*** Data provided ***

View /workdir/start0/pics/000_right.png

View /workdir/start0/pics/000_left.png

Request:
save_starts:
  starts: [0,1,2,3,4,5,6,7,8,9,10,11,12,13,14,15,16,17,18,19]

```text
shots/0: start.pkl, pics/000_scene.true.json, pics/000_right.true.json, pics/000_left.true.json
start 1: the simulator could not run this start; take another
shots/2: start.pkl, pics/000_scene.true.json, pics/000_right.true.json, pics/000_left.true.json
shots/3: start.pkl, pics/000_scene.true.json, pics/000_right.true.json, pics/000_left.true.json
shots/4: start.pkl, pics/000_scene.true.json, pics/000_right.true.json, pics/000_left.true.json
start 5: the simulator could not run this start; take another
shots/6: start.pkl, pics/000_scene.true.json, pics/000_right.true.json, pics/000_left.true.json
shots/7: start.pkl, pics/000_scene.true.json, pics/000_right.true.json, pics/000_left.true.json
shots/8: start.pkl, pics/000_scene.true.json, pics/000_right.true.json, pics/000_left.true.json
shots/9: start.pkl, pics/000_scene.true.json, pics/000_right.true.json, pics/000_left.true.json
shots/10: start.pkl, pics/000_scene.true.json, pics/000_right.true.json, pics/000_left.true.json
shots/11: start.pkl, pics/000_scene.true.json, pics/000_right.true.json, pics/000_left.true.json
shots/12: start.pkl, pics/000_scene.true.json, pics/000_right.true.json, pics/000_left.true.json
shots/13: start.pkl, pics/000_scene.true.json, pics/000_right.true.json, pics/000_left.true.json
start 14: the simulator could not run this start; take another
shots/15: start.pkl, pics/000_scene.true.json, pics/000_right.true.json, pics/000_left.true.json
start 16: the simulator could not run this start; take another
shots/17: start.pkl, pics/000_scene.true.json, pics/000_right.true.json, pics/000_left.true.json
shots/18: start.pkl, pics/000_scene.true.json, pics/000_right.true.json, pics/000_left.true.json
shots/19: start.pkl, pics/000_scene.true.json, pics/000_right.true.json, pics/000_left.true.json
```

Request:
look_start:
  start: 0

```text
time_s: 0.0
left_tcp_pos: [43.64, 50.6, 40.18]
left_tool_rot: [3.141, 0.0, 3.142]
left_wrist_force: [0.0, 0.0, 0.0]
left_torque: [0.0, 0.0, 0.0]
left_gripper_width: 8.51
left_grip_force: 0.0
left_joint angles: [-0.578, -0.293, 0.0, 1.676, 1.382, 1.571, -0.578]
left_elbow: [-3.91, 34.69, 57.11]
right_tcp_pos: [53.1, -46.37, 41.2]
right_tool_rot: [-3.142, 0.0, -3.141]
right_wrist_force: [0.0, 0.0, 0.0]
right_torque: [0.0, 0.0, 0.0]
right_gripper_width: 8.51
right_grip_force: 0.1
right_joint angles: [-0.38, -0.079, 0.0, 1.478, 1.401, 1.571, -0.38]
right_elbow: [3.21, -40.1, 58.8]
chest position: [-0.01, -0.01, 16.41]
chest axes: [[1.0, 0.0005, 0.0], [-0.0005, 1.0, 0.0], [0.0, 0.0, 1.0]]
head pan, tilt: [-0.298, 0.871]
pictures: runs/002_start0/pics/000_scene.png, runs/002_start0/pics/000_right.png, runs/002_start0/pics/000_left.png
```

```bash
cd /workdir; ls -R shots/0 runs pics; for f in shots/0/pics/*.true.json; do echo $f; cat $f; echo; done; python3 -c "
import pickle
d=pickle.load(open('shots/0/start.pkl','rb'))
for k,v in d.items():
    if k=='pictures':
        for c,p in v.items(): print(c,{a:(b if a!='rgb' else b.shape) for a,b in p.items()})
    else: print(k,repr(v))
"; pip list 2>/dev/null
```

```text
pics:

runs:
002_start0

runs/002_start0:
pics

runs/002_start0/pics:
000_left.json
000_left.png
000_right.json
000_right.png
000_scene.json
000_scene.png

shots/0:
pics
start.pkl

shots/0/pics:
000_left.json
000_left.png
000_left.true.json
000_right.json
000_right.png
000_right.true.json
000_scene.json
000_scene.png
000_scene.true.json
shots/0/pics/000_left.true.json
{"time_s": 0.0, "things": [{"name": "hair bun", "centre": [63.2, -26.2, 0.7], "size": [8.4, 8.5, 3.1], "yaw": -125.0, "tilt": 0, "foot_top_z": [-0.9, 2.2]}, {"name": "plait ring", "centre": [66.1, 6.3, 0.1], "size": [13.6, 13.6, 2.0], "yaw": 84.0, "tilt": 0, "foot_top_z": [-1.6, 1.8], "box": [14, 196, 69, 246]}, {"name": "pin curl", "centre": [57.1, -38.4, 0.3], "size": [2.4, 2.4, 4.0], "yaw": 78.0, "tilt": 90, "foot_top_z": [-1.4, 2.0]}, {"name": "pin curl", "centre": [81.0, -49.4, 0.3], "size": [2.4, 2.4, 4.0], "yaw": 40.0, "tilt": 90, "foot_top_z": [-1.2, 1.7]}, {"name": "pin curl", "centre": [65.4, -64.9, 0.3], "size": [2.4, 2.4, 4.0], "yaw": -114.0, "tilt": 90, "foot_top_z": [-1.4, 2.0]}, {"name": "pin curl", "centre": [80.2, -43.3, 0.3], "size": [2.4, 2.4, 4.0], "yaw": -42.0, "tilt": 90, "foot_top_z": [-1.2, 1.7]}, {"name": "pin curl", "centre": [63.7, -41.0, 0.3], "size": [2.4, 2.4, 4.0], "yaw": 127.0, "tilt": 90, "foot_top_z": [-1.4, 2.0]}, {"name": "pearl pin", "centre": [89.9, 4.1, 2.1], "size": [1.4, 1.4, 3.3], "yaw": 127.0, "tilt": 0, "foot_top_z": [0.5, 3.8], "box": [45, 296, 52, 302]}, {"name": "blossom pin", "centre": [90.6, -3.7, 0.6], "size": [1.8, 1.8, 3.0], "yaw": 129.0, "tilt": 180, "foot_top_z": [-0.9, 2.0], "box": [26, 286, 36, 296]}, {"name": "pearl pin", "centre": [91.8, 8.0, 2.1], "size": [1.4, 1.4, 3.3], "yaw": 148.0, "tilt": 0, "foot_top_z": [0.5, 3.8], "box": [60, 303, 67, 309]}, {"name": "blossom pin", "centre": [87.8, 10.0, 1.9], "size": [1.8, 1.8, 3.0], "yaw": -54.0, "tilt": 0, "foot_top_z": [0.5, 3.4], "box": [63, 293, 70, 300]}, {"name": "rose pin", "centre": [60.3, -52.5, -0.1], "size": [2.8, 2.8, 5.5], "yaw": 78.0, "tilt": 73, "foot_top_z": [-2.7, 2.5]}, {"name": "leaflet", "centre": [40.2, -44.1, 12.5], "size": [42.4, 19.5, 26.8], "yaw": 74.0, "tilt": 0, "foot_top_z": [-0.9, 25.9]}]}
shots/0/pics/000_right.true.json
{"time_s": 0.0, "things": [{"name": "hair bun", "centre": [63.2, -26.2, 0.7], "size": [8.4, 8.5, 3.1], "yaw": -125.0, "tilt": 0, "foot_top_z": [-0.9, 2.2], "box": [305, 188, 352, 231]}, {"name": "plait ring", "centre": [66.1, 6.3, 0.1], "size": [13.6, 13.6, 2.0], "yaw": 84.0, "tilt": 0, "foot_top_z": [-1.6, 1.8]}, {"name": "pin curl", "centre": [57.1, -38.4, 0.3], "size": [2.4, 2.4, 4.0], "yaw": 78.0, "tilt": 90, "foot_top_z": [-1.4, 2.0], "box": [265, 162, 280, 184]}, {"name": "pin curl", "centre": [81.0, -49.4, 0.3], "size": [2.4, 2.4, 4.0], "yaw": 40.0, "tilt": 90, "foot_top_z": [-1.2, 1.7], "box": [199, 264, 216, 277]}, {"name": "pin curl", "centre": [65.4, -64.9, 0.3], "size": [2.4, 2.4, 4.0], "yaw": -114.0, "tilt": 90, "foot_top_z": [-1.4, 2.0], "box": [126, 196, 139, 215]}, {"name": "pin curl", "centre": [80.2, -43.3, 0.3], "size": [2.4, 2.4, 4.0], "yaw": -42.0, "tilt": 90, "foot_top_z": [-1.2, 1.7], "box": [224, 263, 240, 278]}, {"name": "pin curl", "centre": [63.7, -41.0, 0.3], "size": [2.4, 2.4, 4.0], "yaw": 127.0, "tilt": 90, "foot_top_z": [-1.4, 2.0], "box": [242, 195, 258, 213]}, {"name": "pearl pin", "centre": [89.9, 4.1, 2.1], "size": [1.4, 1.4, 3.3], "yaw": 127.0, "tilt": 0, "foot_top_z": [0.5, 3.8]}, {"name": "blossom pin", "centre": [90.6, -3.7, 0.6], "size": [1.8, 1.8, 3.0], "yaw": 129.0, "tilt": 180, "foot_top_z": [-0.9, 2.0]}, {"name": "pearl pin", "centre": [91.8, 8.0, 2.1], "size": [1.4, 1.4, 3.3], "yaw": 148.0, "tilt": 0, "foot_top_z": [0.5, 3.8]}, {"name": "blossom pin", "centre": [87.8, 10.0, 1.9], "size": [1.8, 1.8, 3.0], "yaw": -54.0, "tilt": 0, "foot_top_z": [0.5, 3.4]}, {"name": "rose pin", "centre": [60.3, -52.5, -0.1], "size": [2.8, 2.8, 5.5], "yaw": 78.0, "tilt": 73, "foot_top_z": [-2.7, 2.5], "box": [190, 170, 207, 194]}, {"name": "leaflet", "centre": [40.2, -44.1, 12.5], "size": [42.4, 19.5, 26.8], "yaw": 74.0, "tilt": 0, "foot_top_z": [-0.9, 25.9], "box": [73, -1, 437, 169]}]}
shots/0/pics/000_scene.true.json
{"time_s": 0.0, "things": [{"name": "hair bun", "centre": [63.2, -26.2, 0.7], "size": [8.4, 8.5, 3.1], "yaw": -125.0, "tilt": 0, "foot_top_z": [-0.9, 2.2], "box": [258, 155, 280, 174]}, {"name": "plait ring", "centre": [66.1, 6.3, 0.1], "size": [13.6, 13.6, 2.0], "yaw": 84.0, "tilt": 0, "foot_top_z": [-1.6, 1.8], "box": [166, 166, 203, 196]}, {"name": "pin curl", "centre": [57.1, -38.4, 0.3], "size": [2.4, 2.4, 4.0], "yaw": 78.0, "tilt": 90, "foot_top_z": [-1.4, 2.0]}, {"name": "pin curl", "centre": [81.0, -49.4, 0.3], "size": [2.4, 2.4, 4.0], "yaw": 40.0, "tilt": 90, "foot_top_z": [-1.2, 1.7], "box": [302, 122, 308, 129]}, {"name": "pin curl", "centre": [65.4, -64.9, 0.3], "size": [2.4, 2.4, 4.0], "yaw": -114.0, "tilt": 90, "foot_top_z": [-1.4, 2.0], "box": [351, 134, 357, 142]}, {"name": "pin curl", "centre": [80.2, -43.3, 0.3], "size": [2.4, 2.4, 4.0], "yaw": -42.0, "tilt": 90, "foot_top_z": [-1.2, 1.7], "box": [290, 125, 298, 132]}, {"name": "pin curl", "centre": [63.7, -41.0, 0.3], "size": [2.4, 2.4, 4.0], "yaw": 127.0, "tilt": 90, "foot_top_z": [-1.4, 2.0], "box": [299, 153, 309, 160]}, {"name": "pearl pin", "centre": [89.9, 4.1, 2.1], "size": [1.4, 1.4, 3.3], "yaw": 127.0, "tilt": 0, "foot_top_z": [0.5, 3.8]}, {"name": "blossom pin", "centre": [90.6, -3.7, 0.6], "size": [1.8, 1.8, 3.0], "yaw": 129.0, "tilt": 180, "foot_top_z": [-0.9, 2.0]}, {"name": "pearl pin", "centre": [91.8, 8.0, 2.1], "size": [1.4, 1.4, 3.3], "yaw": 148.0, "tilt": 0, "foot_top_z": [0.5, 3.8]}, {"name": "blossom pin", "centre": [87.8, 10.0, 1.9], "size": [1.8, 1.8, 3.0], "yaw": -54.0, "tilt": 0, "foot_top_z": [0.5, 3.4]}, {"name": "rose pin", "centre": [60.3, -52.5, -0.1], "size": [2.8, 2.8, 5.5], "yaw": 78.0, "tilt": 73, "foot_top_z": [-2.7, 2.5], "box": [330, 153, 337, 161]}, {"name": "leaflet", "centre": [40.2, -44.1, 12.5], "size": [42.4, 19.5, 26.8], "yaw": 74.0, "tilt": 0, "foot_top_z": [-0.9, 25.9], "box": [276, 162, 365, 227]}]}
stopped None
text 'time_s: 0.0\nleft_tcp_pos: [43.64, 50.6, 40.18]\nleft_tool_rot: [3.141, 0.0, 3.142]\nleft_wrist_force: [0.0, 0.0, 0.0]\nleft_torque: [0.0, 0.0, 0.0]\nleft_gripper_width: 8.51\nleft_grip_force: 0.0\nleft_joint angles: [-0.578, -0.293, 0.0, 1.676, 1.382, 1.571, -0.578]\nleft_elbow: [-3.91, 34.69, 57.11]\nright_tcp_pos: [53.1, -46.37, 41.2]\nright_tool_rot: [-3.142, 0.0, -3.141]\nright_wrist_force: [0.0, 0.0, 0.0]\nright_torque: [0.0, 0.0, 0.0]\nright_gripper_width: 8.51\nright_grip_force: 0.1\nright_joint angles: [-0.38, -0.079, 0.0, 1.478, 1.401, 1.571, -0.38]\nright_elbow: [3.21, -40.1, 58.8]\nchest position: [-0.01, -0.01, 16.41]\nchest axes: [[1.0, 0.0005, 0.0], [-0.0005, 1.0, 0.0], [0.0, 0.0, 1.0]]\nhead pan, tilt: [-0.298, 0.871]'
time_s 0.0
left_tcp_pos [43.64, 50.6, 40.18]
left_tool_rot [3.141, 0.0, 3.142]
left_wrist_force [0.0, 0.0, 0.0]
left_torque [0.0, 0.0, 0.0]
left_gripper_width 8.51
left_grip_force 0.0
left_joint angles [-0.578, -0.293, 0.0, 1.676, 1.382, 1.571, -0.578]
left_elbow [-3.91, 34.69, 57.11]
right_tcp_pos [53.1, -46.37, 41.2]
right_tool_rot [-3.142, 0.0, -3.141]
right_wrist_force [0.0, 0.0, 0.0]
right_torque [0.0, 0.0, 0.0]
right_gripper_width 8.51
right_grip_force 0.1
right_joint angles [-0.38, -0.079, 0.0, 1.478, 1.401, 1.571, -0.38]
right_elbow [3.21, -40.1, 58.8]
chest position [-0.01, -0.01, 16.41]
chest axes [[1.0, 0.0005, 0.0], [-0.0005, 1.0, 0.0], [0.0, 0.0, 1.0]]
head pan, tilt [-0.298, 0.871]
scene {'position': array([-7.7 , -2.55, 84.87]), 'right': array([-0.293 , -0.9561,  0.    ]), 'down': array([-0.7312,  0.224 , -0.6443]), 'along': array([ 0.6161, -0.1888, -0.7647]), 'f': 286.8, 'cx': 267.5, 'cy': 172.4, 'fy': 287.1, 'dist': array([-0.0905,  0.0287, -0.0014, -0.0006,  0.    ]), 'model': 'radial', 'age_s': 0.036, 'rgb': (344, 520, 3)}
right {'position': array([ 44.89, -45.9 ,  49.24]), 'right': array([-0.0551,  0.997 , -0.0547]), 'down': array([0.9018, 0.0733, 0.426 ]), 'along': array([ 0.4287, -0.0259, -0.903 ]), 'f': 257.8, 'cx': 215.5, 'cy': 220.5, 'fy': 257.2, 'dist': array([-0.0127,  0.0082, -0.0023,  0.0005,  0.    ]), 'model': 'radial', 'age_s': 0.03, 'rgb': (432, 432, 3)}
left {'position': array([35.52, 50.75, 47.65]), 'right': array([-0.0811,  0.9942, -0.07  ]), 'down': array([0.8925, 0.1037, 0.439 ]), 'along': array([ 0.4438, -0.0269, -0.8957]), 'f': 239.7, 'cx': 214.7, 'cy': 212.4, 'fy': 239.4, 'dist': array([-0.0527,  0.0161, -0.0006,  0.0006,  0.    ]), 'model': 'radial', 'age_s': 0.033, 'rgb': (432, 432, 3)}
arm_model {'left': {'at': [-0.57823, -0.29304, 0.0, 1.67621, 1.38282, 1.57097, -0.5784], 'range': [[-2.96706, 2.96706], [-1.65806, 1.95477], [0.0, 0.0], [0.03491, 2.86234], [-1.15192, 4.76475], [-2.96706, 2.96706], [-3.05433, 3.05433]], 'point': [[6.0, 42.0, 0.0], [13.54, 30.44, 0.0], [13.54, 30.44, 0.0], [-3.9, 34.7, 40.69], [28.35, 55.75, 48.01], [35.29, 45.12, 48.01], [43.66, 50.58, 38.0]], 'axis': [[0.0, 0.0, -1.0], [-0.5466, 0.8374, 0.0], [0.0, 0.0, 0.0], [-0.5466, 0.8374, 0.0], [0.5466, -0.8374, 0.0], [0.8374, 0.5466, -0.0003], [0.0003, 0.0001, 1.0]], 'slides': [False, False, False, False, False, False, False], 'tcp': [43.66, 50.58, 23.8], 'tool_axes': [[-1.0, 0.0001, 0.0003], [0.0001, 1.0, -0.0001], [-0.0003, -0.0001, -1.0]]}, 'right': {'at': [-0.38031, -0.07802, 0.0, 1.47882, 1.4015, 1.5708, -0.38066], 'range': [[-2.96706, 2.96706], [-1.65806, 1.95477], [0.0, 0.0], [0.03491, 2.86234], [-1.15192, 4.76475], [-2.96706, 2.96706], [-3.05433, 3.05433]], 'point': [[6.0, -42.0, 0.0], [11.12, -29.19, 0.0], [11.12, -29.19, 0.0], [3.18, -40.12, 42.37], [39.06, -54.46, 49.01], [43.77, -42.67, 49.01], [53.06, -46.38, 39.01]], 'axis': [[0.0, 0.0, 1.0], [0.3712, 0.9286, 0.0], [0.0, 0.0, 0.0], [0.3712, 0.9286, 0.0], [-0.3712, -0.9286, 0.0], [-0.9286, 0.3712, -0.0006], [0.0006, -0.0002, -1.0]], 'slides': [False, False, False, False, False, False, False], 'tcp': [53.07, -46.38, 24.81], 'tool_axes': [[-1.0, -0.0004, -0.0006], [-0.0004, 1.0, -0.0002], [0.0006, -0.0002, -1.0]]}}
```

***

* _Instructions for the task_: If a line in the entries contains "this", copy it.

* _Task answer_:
start 1: the simulator could not run this start; take another
start 5: the simulator could not run this start; take another
start 14: the simulator could not run this start; take another
start 16: the simulator could not run this start; take another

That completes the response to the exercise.